When you sit down to watch a movie like Interview with the Vampire, you realize almost immediately that they really don’t make them like they used to. The movie, which is now available to stream on Hulu, is a gothic horror movie about how sad it is to be a vampire, and it’s appearance on Hulu is perfectly timed for the Halloween season.
Interview with the Vampire is not an incredibly scary movie, but it definitely evokes fall in a couple of crucial ways. Now that it’s available to stream, here are three reasons you should check it out:
It features an all-star cast
Most of Interview with the Vampire focuses on the story of Brad Pitt’s Louis, a vampire who sees his life as a curse, and spends his days wandering the Earth trying to find happiness. Along the way, Louis encounters Tom Cruise’s Lestat, a mentor figure and sociopathic vampire who loves the thrill of the hunt. Lestat remains one of Cruise’s best and most deeply unhinged performances.
In addition to a standout supporting turn from Cruise, though, the movie also features great work from a young, but effervescent Kirsten Dunst, as well as Antonio Banderas, Christian Slater, and Thandiwe Newton. It’s a great cast that also screams 1990s.

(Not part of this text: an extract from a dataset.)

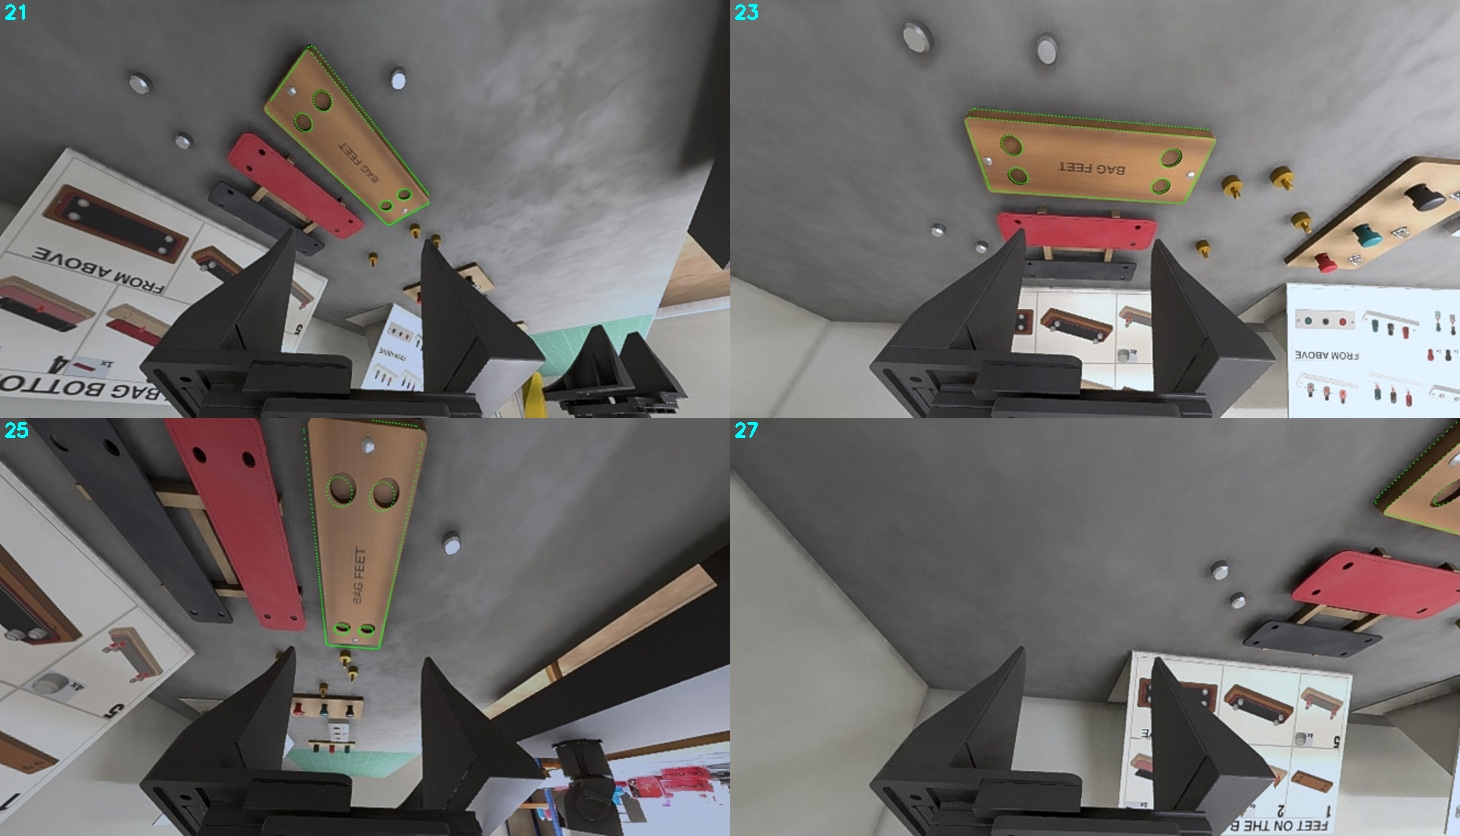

It’s filled with lush sets
Because much of Interview with the Vampire is a period piece, the movie also features some incredible sets, especially in its earliest sequences set in New Orleans. The movie spares no expense as it unveils its secret world of vampires, and these sets are the kind of thing that you rarely see in Hollywood movies today.
There’s also plenty of on-location shooting, another important reminder that there’s often no substitute for how things actually look in the real world. Louis may inhabit a world that is entirely unfamiliar to the humans he hunts, but Interview with the Vampire makes his world look and feel like the real one.
It has possibly unintentional queer undertones
One of the great joys of this movie, which many were aware of at the time and has only become more apparent in recent years, is the homoeroticism laced through it. The seductive power of becoming a vampire is almost always communicated as happening from man to man, and Lestat, in particular, seems like someone who is in love with Louis and is overcompensating.
Really, though, Louis seems to have a mutual attraction with basically every male character in the movie, and it’s unclear whether that was something the filmmakers understood or not. Regardless, it makes for some genuinely gripping, tense scenes, particularly between this movie’s many male characters.